Il discorso per la fiducia non gli è piaciuto. Conte salverebbe solo un passaggio, quello in cui Meloni «prende le distanze dal regime fascista e condanna le leggi razziali. Passaggio per altro dovuto per chi giura su una Costituzione che si fonda sull’antifascismo». Nell’intervista a “La Stampa” però emerge anche un altro aspetto: Giuseppe Conte appartiene a quella frangia della sinistra italiana ed europea, che si è dimostrata parecchio tollerante (per usare un eufemismo) con le scelte scellerate dello zar Vladimir Putin, che sulla “carta” è il Golia della situazione. Il leader pentastellato chiede oggi una frettolosa “pace” tra Kyjiv e Mosca, facendo intuire l’incapacità sua di distinguere ‘aggressore’ e ‘aggredito’. Non si possono mettere Ucraini (vittime) e Russi (invasori) sullo stesso piano.

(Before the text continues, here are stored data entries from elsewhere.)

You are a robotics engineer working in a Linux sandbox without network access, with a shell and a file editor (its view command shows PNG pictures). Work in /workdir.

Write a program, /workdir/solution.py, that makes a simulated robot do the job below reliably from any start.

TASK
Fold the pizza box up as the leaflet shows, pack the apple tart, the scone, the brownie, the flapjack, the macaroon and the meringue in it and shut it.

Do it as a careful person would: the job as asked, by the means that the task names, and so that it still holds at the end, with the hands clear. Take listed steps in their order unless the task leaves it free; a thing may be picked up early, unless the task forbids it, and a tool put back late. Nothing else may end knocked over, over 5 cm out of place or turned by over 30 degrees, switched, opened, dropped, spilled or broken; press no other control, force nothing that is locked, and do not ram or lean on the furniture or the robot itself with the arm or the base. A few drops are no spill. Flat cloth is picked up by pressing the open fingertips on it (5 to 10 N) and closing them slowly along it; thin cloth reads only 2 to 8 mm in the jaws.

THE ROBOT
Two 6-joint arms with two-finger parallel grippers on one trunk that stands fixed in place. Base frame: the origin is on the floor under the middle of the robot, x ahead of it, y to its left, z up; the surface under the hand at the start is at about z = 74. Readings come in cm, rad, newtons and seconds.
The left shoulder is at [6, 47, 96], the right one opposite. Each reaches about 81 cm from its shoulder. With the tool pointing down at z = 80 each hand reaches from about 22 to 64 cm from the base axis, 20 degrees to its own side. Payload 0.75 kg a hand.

Ancora non è chiaro dopo quasi un anno di guerra?
Conte ha ribadito che nel suo discorso alla Camera la premier non ha mai nominato la parola pace, ha detto che «in un’ora e dieci di intervento è stata capace di evitare accuratamente la prospettiva di un negoziato che porti alla fine del conflitto». Ovvio che anche Meloni voglia la pace. L’ex premier non la pensa così: «Credo, senza girarci attorno, che il suo discorso confermi la vocazione guerrafondaia di Fratelli d’Italia. Un partito che abbraccia convintamente e irresponsabilmente la prospettiva di una escalation militare». E ancora: «Fratelli d’Italia aggiunge una volontà di esibire i muscoli che alimenta le tensioni internazionali anziché prevenirle».
Poi lo stesso Conte ha rimarcato di non esagerare: «L’idea di un nuovo blocco navale nel mediterraneo per fermare i migranti lo conferma». Ma non era stato lui a firmare i cosiddetti decreti sicurezza? Alla domanda “Meloni è più atlantista dei Cinque Stelle?”, il leader dei pentastellati ha replicato così: «Lo può dire soltanto chi confonde l’adesione alla Nato con una strategia contingente decisa in tutta fretta per questo conflitto». Ci rendiamo conto? Sul finale anche la battuta sul leader di Azione Carlo Calenda, che dimostra quanto le posizioni dei due siano distanti sul conflitto in Ucraina: «Marcia della pace? Mi sembra che lui preferisca la marcia della guerra». Così facendo non capisce Giuseppe Conte che non solo non rende giustizia alle vittime di Bucha e delle altre città straziate da Putin, ma incoraggia in futuro il tiranno di turno a risolvere con la forza le proprie contese territoriali. Sta facendo un favore al presidente russo.